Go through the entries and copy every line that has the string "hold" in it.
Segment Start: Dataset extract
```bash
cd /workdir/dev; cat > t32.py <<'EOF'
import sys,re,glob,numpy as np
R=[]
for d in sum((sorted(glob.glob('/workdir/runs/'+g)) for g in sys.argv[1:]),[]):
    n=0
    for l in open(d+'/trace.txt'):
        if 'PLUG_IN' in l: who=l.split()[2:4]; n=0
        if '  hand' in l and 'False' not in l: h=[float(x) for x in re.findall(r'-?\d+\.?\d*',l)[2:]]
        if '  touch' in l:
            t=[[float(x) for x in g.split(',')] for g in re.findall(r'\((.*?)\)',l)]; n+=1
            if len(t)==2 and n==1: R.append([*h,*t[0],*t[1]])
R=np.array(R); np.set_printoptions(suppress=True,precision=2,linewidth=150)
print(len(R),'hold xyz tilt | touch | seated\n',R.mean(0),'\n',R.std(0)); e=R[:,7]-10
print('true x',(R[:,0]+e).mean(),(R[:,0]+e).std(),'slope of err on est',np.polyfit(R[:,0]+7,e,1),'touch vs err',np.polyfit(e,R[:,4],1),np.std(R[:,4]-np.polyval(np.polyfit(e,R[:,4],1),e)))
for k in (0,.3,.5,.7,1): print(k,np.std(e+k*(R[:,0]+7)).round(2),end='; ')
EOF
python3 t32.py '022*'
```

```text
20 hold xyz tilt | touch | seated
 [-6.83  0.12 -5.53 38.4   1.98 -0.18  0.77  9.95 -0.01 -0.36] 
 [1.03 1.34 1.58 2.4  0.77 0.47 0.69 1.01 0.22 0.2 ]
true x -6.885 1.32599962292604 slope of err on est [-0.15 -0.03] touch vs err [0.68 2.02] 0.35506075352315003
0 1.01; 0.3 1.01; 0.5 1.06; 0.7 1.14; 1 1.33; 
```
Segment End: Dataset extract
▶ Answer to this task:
print(len(R),'hold xyz tilt | touch | seated\n',R.mean(0),'\n',R.std(0)); e=R[:,7]-10
20 hold xyz tilt | touch | seated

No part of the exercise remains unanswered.